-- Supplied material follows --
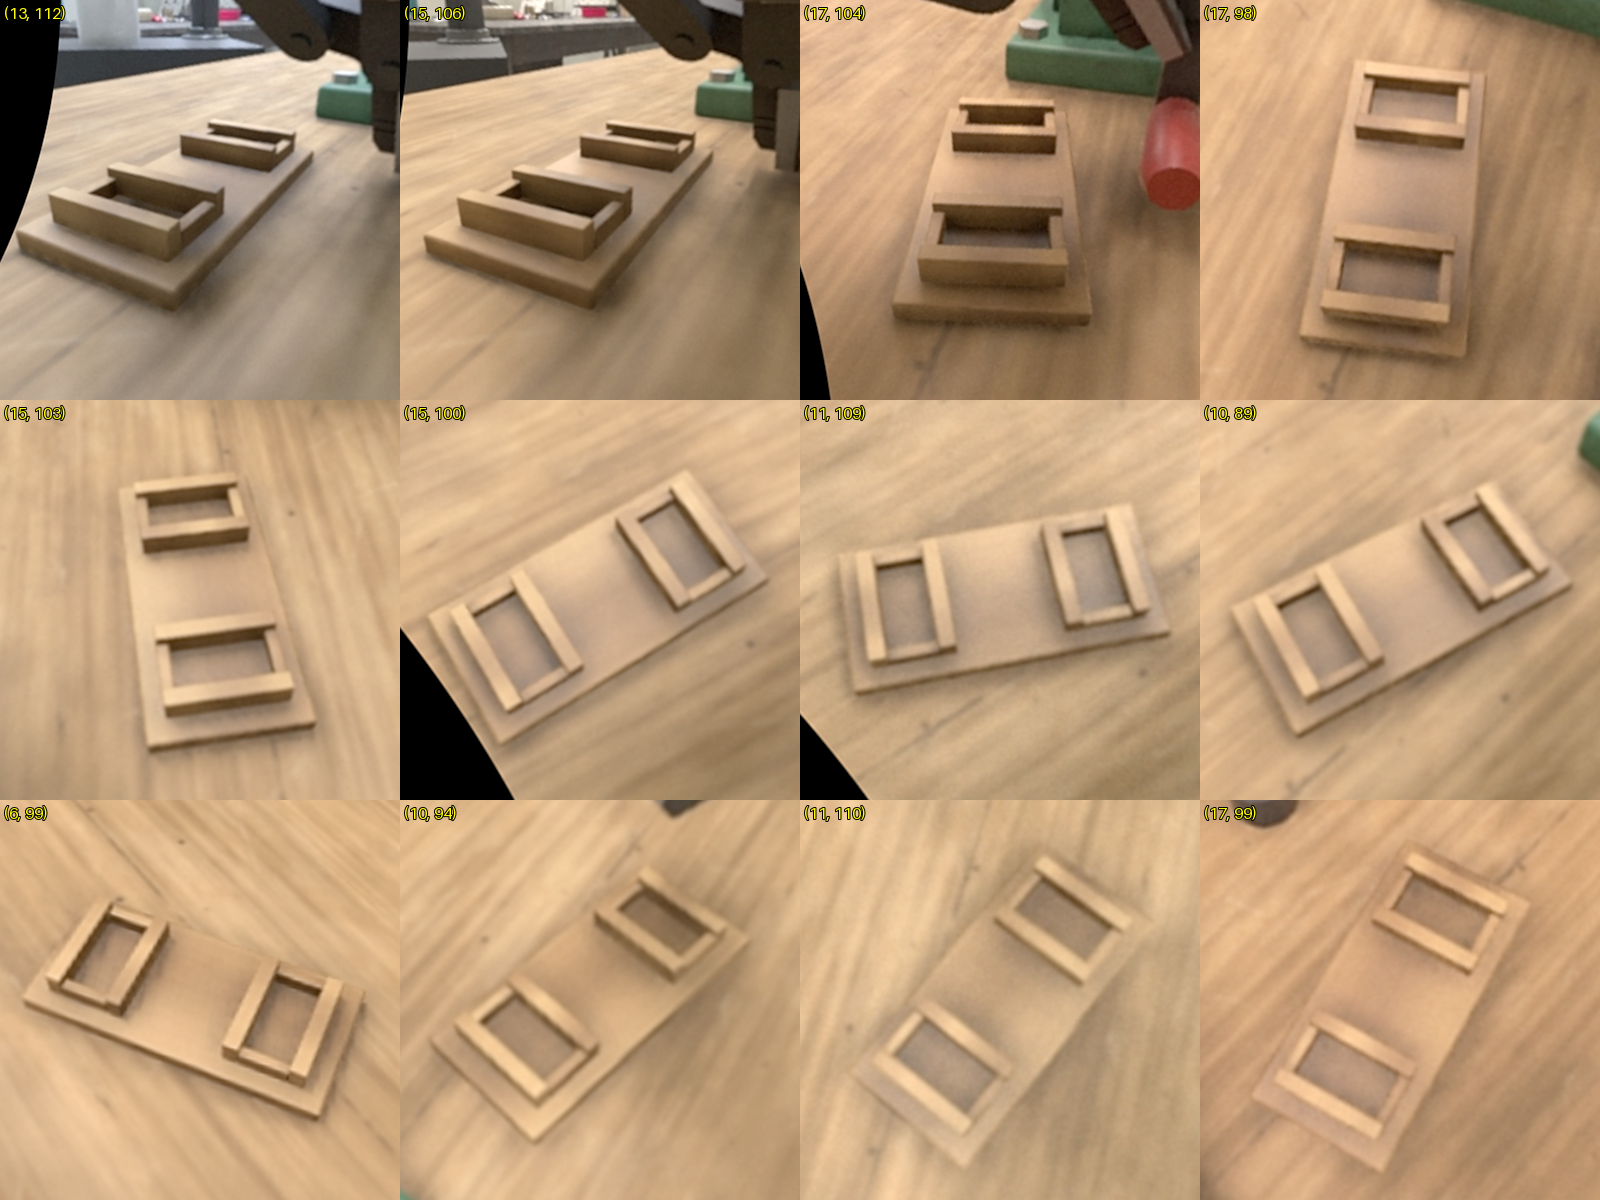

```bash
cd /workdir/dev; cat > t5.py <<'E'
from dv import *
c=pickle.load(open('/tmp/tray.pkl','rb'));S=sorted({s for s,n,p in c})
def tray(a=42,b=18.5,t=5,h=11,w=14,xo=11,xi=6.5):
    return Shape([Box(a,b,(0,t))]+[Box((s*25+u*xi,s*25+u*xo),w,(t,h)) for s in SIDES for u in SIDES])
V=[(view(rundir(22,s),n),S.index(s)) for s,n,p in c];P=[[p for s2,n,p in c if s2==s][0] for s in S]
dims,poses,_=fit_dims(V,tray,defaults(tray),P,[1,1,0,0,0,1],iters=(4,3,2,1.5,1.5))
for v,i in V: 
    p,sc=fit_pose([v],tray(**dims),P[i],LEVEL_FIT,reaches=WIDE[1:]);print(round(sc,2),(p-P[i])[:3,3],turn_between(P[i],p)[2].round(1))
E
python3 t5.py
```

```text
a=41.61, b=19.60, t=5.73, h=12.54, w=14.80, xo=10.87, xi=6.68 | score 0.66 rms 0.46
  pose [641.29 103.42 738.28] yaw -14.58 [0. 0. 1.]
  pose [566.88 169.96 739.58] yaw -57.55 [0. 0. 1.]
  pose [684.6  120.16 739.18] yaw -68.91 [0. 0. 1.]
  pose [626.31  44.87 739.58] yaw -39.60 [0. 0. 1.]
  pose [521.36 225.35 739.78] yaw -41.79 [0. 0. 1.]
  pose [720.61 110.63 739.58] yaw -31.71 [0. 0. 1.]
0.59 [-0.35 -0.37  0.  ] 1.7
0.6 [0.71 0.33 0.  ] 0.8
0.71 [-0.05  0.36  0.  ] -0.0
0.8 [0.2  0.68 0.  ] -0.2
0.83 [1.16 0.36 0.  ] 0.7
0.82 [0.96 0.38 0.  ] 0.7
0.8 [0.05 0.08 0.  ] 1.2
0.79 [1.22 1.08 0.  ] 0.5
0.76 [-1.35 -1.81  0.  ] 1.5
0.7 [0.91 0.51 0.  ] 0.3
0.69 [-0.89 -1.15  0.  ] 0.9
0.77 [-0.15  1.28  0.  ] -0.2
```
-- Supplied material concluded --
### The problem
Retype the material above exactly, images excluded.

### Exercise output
```bash
cd /workdir/dev; cat > t5.py <<'E'
from dv import *
c=pickle.load(open('/tmp/tray.pkl','rb'));S=sorted({s for s,n,p in c})
def tray(a=42,b=18.5,t=5,h=11,w=14,xo=11,xi=6.5):
    return Shape([Box(a,b,(0,t))]+[Box((s*25+u*xi,s*25+u*xo),w,(t,h)) for s in SIDES for u in SIDES])
V=[(view(rundir(22,s),n),S.index(s)) for s,n,p in c];P=[[p for s2,n,p in c if s2==s][0] for s in S]
dims,poses,_=fit_dims(V,tray,defaults(tray),P,[1,1,0,0,0,1],iters=(4,3,2,1.5,1.5))
for v,i in V: 
    p,sc=fit_pose([v],tray(**dims),P[i],LEVEL_FIT,reaches=WIDE[1:]);print(round(sc,2),(p-P[i])[:3,3],turn_between(P[i],p)[2].round(1))
E
python3 t5.py
```

```text
a=41.61, b=19.60, t=5.73, h=12.54, w=14.80, xo=10.87, xi=6.68 | score 0.66 rms 0.46
  pose [641.29 103.42 738.28] yaw -14.58 [0. 0. 1.]
  pose [566.88 169.96 739.58] yaw -57.55 [0. 0. 1.]
  pose [684.6  120.16 739.18] yaw -68.91 [0. 0. 1.]
  pose [626.31  44.87 739.58] yaw -39.60 [0. 0. 1.]
  pose [521.36 225.35 739.78] yaw -41.79 [0. 0. 1.]
  pose [720.61 110.63 739.58] yaw -31.71 [0. 0. 1.]
0.59 [-0.35 -0.37  0.  ] 1.7
0.6 [0.71 0.33 0.  ] 0.8
0.71 [-0.05  0.36  0.  ] -0.0
0.8 [0.2  0.68 0.  ] -0.2
0.83 [1.16 0.36 0.  ] 0.7
0.82 [0.96 0.38 0.  ] 0.7
0.8 [0.05 0.08 0.  ] 1.2
0.79 [1.22 1.08 0.  ] 0.5
0.76 [-1.35 -1.81  0.  ] 1.5
0.7 [0.91 0.51 0.  ] 0.3
0.69 [-0.89 -1.15  0.  ] 0.9
0.77 [-0.15  1.28  0.  ] -0.2
```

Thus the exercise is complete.